折好绢帛叫过黑白无影来递给他们,看着他们仔细利落地密封收起,我拍拍他们的肩:“爷信里给你们将军说了,你们回吧,亲自给你们大将军把信送回去。”

两人惊诧地看着我,迟疑着不敢应声。我当然理解,不过爷自有办法说服这种忠心服从命令的属下。爷点点头,煞有介事地把双手背在身后,神情庄严肃穆:“记住,这封信必须你们俩亲自送到你们将军手里,转第三个人的手绝对不行!记住,上面的信息非常隐秘,一旦让你们以外的任何其他人见到这封信,你们将军和九爷我就都完了!不要辜将军的信任!千钧重担,从这一刻起就放在你们二位的肩上了!”

白无影下意识地护住了藏着绢帛的胸口。黑无影也紧张起来,迟疑地道:“这……真得如此?”

“将军只说让你们保护爷,从来没说让你们跟踪九爷我对吧?”我语气十分肯定地问。一看两人对视一眼谁都没否认,心里顿时定了,深吸一口气继续加最后一把火:“两位壮士!桃九可否信任你们,再请二位带一条关键消息给将军?这话,即使是两位亲自护送,桃九却也不敢写在绢帛之上!”

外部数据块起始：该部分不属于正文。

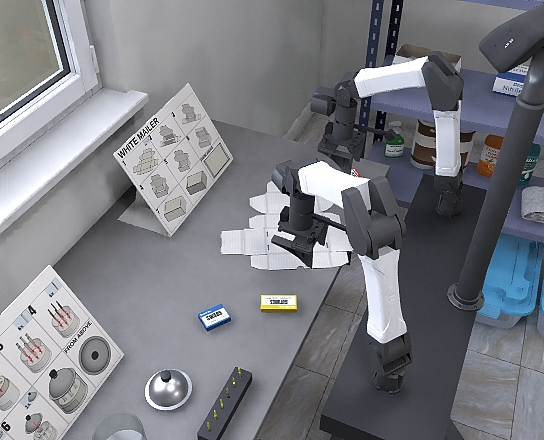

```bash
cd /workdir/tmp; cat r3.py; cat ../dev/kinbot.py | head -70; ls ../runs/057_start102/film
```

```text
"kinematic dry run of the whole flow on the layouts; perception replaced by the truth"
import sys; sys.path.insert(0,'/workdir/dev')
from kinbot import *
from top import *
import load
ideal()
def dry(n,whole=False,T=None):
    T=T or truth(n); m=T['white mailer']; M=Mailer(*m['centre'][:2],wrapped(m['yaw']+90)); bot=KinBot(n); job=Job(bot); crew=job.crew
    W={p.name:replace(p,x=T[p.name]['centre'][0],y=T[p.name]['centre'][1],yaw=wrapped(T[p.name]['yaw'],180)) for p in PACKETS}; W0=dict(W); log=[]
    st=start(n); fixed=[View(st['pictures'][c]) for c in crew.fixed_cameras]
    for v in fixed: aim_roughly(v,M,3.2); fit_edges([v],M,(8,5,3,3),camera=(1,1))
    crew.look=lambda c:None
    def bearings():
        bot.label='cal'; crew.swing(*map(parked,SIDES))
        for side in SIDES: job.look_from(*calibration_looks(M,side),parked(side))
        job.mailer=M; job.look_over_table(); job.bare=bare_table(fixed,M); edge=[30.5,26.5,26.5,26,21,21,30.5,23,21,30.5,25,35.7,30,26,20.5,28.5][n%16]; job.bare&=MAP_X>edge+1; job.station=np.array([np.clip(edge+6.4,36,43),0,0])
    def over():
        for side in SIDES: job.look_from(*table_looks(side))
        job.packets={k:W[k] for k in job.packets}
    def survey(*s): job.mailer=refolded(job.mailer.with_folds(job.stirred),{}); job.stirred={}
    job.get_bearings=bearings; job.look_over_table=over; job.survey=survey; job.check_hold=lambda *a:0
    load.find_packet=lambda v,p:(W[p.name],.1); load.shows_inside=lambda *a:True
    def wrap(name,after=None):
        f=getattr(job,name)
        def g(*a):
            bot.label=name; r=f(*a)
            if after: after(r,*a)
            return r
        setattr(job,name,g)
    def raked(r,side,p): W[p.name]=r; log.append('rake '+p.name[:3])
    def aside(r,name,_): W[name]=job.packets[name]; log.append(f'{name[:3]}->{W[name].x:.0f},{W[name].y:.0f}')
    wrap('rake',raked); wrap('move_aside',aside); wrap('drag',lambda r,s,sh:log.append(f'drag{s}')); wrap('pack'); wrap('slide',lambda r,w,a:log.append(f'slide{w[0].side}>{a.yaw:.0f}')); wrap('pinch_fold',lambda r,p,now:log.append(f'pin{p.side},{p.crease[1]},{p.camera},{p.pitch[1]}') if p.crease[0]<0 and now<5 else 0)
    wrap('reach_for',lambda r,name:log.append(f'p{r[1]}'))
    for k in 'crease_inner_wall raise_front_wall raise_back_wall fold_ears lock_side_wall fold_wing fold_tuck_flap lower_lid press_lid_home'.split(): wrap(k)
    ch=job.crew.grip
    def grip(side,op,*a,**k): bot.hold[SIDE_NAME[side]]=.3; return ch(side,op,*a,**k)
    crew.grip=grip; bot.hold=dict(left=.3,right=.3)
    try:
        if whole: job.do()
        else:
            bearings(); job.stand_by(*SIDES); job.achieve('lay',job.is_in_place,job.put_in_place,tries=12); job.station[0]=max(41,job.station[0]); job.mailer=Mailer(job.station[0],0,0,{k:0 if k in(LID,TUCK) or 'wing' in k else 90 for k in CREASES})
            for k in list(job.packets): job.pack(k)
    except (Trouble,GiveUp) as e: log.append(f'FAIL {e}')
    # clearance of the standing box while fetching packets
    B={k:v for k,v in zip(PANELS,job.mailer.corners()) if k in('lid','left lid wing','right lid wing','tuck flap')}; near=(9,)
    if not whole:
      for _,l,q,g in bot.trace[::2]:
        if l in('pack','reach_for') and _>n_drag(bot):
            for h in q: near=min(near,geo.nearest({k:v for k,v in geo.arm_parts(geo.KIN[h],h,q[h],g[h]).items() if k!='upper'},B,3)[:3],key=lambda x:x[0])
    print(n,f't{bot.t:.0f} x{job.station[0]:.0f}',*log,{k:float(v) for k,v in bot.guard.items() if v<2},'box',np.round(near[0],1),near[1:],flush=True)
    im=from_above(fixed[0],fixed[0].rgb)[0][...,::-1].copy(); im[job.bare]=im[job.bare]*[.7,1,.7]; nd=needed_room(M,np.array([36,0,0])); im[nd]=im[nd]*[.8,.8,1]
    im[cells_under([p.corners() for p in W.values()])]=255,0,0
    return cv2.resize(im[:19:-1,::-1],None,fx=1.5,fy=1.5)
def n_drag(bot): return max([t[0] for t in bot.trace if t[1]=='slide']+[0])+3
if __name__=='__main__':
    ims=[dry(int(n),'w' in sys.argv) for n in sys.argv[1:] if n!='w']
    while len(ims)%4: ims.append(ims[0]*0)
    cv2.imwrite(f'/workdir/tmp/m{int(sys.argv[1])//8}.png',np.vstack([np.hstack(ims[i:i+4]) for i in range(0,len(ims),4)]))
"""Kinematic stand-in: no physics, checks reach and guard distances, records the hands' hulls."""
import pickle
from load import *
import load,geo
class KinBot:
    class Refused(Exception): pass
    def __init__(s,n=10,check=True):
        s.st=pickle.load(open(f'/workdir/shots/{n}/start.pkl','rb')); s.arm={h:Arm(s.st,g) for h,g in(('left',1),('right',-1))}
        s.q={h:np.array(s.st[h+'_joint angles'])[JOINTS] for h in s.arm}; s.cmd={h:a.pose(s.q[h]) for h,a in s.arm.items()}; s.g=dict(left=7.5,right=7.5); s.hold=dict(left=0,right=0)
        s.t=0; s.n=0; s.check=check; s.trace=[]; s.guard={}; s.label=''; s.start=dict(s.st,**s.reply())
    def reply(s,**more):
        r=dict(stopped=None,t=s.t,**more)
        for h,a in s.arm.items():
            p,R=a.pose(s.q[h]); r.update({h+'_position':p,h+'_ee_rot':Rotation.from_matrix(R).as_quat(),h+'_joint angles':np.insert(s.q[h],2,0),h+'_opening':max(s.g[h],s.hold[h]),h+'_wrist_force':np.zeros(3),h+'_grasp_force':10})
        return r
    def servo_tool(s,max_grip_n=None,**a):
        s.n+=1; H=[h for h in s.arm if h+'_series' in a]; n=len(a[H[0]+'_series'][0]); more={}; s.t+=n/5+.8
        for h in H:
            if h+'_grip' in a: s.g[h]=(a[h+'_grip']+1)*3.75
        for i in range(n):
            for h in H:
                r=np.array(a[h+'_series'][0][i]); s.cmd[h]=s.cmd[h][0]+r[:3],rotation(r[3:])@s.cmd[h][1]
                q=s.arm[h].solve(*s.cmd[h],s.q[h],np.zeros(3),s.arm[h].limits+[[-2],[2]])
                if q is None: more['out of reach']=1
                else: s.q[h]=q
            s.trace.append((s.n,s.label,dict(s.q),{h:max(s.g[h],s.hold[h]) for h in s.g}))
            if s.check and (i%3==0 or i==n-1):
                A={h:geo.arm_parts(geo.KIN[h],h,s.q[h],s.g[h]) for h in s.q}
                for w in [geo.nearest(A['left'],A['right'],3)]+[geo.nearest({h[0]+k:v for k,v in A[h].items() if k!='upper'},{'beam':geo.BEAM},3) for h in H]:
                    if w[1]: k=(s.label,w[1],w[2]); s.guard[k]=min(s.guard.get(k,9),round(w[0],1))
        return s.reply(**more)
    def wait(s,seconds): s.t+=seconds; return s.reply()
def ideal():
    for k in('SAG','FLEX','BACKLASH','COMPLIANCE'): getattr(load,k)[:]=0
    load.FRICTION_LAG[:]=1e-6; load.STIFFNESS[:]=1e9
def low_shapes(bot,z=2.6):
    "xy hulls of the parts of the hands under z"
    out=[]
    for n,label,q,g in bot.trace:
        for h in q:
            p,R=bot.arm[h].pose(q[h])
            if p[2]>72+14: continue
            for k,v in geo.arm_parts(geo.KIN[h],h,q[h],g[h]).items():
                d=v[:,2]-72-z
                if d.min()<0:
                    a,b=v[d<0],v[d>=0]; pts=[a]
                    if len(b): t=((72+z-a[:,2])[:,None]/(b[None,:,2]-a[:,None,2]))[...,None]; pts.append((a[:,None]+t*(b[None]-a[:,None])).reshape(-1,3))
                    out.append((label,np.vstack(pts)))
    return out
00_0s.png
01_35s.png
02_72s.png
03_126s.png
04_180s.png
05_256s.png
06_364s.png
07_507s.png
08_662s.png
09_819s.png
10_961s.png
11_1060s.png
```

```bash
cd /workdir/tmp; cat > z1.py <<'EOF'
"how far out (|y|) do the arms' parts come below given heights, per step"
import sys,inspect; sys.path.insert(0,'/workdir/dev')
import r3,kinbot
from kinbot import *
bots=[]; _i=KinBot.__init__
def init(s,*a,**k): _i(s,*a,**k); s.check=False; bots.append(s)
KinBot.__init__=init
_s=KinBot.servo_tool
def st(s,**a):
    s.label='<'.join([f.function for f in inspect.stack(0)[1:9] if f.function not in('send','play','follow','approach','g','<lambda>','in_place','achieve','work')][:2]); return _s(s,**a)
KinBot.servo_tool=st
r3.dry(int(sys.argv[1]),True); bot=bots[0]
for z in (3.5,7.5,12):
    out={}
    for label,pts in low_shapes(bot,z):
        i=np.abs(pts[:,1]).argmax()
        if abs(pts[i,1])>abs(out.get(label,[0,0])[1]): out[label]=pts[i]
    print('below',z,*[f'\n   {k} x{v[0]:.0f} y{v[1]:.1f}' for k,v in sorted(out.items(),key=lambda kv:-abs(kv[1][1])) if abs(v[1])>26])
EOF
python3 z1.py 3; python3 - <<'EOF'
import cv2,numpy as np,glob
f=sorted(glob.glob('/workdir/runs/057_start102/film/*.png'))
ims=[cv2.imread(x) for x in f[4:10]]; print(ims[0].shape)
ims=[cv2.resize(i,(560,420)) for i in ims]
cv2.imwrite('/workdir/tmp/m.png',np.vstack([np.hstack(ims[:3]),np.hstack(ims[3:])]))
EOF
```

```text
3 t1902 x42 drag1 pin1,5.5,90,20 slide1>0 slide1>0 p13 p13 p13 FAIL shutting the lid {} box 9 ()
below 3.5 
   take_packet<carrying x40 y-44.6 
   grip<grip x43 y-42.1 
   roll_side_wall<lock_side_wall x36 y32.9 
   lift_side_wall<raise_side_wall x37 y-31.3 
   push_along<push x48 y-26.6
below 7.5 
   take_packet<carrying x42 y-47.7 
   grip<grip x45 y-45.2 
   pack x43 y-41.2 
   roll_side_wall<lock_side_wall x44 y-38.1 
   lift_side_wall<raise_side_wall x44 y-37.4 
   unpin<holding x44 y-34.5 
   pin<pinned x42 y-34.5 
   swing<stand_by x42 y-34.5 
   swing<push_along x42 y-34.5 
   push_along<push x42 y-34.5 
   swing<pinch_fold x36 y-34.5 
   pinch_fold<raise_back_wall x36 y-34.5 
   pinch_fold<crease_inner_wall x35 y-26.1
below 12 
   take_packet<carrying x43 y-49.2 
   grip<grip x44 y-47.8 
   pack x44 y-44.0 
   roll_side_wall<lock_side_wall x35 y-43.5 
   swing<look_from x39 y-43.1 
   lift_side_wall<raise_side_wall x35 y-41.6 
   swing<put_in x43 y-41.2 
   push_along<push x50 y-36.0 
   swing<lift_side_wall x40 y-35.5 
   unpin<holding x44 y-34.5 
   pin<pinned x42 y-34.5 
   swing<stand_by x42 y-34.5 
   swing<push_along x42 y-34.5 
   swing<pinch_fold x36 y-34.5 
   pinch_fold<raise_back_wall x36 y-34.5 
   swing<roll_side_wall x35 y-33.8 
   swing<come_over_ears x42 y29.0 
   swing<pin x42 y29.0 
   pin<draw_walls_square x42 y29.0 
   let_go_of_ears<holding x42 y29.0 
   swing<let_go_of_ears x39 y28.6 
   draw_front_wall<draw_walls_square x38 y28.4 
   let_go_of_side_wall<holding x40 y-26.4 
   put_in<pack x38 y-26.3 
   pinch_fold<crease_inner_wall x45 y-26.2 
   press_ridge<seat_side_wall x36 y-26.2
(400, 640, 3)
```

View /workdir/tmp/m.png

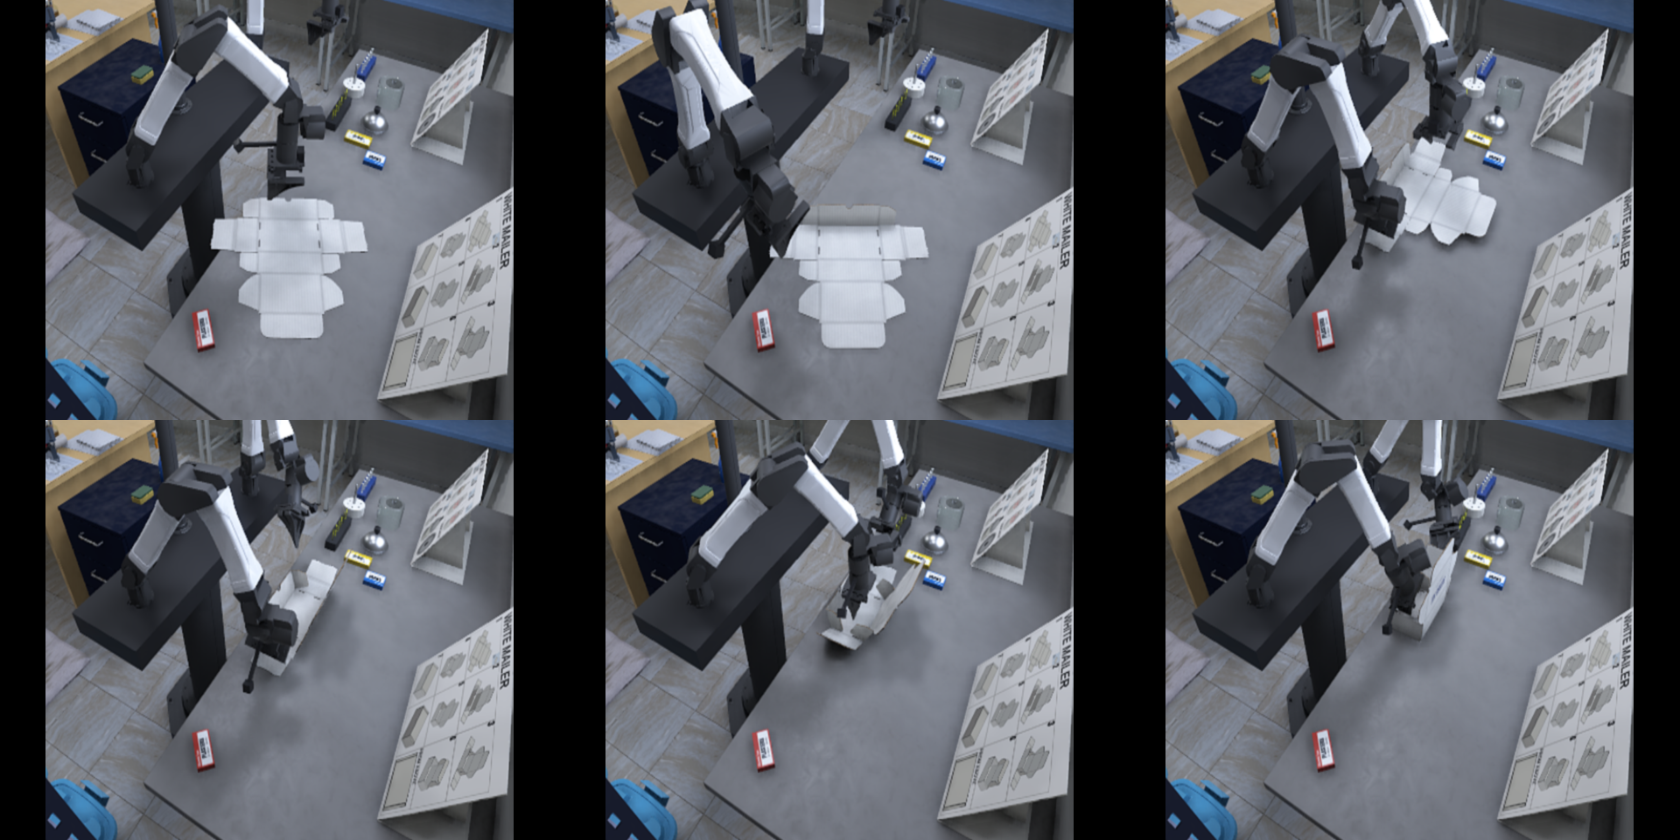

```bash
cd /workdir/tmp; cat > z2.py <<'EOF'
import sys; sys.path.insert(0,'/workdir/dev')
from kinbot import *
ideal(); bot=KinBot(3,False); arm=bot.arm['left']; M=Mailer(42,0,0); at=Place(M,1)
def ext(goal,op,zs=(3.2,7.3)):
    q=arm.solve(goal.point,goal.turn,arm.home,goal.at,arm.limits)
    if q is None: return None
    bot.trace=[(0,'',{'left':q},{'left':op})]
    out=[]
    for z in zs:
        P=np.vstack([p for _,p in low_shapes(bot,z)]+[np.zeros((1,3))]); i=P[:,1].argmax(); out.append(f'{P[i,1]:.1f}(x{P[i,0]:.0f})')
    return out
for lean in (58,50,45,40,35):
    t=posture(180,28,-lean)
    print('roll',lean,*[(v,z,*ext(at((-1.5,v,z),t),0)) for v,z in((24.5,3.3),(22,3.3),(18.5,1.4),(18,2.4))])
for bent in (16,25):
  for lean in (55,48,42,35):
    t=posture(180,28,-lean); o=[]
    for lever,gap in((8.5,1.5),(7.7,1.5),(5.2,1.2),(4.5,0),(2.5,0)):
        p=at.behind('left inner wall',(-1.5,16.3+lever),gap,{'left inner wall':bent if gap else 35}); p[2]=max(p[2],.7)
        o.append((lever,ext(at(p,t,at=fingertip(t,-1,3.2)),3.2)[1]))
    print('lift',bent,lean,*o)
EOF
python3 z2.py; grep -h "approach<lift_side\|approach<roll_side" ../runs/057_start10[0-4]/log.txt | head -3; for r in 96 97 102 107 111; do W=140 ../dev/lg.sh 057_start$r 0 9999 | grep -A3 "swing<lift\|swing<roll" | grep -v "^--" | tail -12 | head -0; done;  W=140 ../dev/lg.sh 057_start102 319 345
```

军队里的人最热血,此话一出,果然立刻激起了两人的豪情:“九爷只管说!我二人纵使粉身碎骨,必将口信原原本本带给将军,死也不会泄露一个字!”黑无影还很豪气机警地补充道:“为了以防万一我们被擒,九爷不妨将消息分开给我们二人,这样即使一人出事,只要有一人逃出或自尽,消息也不会泄露!”

“好!”爷激赏地看了二人一眼,让二人逐一背过身去,一人伸手过来,以十分郑重的神色分别在两人手心写道:“柺,布,皮。”“水,柺,腿。”

六个字分别交给两人,九爷我壮士断腕一拱手:“两位壮士!拜托了!”

黑白无影壮志凌云地走了。九爷我嘴角一抽,乐了。

“柺,布,皮。”“水,柺,腿。”按顺序插好就是“柺水布柺皮腿!”九爷我就乐呵了,你说这消息带回去,君息烨能不能猜出来,九爷我在这句话里暗藏的密码呢?

总之,猜不出来,他得留着黑白无影仔细询问,杀不得。猜出来了,联系那封信一想,他还会找那两人的麻烦才怪!哦吼吼吼!九爷我做事,怎么可能牵连无辜呢?

……

这下子只剩了干干净净三个人,爷一头钻进密林深处最人迹罕至的核心处,看见一块青草地就躺倒了:“告诉你们最后一个大秘密:爷的内力是睡着练的。爷现在要修炼。你们在旁边守着,不管多少天都不许喊醒爷!”

我睡着了。自从离开了鬼城,走出死亡沼泽,爷已经太久没有彻底放松地睡一觉了。在他们眼里爷那份放荡不羁地能睡,其实不过是相对安全环境下爷抓紧时间及时补充一点能量而已。时间太短、环境太吵、人太多,对爷来说根本没睡好!

睡觉睡不好,爷这个精神系的大咖怎么混!所以,今儿个,爷要好好睡个饱!

悠悠一觉,沉睡香甜。我像离家的婴孩终于回到了母亲的怀抱,渐渐地重新融入了大自然的呼吸吐纳之中,将我的整个人、整个意识海、跟天地悠然地联结在了一起……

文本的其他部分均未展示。